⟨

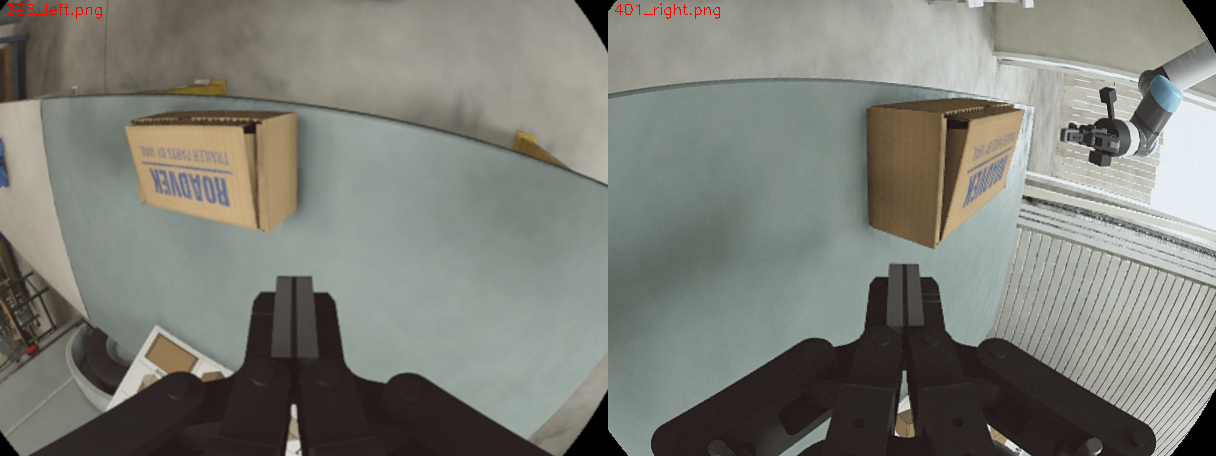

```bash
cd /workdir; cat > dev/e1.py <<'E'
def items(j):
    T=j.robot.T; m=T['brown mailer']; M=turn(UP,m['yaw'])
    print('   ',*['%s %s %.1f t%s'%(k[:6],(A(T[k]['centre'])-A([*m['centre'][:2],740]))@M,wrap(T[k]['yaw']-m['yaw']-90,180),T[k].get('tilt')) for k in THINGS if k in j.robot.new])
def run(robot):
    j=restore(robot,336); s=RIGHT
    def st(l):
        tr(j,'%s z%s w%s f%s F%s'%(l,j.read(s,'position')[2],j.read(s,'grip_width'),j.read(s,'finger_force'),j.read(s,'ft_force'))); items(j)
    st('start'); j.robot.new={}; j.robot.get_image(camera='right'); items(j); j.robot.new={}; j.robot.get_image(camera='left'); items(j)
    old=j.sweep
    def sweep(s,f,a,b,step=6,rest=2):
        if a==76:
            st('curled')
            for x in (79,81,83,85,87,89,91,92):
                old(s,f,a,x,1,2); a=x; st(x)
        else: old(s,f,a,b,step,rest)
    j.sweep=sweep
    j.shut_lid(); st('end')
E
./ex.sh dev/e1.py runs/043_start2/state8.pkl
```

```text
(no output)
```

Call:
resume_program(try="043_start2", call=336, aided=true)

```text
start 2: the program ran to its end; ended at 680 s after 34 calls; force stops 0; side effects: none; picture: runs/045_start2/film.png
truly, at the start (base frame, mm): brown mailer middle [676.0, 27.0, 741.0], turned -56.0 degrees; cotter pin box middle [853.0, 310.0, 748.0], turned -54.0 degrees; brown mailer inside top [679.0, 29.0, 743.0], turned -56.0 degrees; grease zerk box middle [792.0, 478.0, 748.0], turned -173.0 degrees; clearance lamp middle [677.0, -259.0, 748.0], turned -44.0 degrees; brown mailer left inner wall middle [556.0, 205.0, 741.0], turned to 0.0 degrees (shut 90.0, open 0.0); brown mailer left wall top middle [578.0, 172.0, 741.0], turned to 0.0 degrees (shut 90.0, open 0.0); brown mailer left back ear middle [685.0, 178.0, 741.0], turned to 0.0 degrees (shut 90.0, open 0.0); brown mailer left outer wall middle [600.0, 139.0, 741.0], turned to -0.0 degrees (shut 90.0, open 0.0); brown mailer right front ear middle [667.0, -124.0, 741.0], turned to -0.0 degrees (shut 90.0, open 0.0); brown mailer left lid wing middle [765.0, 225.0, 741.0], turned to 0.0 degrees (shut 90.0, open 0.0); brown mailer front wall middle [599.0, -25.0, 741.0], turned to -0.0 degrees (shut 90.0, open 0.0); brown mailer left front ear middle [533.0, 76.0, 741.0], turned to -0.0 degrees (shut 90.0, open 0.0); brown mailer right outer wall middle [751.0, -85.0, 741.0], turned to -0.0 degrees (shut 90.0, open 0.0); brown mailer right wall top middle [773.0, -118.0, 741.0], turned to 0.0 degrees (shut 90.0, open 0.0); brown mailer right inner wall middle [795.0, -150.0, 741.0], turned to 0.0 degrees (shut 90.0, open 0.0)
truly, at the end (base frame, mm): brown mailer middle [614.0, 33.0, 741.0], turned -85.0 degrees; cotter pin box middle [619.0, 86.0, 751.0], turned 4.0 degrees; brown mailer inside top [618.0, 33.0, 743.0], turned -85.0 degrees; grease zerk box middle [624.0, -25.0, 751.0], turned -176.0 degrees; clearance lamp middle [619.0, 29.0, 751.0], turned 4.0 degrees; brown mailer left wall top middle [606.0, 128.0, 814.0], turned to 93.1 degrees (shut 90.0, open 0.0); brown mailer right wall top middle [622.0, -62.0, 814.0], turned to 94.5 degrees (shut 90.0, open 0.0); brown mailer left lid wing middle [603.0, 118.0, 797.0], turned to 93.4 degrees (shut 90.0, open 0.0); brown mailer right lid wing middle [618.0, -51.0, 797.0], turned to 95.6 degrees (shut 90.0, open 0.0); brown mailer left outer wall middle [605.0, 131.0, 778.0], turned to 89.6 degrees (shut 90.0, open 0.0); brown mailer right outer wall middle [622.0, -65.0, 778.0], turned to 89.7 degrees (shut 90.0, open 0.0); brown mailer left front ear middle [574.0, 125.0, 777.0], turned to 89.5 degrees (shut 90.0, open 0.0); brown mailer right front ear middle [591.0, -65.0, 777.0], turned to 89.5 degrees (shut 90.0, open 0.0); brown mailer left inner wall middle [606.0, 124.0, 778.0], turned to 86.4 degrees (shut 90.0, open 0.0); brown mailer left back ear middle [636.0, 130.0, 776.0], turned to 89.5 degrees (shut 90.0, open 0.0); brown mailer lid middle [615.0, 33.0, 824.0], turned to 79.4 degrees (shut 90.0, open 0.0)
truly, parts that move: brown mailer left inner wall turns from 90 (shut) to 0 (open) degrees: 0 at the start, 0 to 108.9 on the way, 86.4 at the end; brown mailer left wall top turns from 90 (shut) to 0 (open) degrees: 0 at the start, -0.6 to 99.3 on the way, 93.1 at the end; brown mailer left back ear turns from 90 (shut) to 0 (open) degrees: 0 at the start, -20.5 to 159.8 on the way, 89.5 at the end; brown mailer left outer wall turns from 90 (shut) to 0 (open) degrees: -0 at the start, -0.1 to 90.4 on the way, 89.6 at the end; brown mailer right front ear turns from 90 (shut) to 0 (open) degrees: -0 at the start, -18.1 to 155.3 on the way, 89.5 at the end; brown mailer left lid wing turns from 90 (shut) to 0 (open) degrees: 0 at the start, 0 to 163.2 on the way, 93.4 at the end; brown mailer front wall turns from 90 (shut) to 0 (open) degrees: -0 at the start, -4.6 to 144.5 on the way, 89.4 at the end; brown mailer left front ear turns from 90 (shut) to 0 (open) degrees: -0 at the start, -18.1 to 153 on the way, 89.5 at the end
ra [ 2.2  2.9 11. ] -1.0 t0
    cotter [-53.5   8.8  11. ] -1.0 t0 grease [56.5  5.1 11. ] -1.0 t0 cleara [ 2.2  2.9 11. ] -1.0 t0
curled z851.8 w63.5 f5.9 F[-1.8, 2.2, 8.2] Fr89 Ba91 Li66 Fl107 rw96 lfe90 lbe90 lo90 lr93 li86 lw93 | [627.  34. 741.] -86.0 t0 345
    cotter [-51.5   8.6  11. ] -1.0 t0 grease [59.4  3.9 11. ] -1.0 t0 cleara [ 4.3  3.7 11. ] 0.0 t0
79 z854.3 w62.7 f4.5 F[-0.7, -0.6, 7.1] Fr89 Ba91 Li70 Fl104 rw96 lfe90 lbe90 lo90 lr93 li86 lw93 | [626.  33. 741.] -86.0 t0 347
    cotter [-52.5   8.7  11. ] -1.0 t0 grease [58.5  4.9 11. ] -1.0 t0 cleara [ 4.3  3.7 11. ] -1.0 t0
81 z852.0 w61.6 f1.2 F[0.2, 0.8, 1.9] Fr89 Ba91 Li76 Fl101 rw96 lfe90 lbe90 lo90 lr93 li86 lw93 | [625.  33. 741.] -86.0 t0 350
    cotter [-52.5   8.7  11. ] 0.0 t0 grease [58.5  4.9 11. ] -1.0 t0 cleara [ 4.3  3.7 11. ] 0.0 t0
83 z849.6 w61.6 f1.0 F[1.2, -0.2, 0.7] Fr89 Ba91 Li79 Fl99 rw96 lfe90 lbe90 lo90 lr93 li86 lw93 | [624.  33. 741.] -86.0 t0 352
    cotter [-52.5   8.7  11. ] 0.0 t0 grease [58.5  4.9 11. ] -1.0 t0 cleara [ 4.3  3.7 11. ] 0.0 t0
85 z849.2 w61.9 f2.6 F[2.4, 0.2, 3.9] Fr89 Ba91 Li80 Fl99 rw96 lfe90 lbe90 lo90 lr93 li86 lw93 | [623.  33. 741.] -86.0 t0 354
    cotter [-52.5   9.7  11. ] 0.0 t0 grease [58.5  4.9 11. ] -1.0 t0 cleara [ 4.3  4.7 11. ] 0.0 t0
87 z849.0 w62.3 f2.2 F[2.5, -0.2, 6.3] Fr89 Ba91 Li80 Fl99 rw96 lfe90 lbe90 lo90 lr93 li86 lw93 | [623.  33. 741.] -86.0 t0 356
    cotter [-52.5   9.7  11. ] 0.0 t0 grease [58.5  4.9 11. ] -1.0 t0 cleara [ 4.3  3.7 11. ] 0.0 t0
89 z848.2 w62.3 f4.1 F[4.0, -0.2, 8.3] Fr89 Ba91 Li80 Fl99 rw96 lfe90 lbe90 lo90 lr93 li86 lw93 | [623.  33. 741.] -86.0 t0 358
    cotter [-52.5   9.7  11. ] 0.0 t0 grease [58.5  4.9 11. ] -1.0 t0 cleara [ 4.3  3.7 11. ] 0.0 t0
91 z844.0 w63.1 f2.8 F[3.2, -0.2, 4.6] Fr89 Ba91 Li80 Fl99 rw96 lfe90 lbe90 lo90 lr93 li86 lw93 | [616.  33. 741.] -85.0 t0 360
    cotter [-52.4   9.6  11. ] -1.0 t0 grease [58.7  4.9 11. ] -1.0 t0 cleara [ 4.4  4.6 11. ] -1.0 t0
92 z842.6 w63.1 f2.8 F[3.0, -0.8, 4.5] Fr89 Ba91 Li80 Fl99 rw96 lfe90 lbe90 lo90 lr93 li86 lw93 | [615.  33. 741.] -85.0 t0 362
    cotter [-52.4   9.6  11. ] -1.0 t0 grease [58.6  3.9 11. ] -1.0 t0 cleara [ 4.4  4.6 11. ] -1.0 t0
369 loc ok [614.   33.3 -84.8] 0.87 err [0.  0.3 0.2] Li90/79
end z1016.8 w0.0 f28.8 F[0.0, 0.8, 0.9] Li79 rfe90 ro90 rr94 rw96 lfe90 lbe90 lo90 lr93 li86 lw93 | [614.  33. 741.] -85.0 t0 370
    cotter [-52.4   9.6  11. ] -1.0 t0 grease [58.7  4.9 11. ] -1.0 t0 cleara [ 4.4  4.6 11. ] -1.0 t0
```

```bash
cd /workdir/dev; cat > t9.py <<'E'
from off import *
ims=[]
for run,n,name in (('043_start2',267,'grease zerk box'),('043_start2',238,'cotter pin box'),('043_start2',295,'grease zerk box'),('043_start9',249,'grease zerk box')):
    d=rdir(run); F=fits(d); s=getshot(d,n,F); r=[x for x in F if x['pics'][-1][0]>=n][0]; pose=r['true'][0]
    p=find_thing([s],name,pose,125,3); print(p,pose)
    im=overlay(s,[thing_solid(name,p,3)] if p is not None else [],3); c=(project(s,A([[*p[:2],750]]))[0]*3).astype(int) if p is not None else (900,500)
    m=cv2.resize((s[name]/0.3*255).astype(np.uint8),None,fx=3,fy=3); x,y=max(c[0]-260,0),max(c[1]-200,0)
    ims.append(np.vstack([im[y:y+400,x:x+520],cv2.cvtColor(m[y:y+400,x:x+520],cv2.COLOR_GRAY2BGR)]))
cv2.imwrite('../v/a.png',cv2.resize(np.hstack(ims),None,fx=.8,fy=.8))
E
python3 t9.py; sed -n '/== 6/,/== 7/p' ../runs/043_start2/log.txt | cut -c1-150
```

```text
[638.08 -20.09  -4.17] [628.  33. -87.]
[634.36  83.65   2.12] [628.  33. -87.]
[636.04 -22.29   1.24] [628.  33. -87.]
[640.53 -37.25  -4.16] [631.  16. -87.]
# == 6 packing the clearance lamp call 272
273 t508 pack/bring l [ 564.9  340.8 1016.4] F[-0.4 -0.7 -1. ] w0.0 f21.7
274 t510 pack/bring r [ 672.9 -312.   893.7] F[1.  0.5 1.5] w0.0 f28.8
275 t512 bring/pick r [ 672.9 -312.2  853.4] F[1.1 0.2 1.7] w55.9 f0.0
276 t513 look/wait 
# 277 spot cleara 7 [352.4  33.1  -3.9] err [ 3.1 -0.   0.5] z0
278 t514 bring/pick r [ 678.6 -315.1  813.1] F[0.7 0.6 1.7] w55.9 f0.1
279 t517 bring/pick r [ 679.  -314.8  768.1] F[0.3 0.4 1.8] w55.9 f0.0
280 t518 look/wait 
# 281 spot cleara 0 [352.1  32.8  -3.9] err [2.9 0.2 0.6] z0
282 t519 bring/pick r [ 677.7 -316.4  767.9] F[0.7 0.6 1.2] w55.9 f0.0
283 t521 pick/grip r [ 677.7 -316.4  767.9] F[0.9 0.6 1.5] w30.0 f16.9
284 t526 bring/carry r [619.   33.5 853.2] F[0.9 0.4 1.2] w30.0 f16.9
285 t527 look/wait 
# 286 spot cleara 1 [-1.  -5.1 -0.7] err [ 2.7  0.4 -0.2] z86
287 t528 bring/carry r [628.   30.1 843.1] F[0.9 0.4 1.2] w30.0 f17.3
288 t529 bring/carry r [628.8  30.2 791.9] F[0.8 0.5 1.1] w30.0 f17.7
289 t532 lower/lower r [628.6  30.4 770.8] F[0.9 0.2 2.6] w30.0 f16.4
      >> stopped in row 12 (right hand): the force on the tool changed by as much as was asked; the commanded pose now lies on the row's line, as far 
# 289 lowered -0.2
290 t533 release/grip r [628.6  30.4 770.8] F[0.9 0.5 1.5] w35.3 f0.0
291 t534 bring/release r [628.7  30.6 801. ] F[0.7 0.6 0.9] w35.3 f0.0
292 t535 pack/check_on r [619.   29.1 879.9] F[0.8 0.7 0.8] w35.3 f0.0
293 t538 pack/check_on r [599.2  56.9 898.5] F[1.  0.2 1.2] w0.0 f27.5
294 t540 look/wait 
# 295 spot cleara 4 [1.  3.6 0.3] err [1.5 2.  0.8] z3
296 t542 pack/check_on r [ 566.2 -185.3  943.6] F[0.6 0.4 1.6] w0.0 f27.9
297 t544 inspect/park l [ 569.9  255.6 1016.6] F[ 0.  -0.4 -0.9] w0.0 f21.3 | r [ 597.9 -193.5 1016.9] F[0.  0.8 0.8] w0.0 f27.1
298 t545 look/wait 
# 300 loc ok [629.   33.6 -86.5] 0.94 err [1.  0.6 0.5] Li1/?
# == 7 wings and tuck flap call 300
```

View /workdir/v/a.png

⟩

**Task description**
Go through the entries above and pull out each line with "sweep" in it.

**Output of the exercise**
    old=j.sweep
    def sweep(s,f,a,b,step=6,rest=2):
    j.sweep=sweep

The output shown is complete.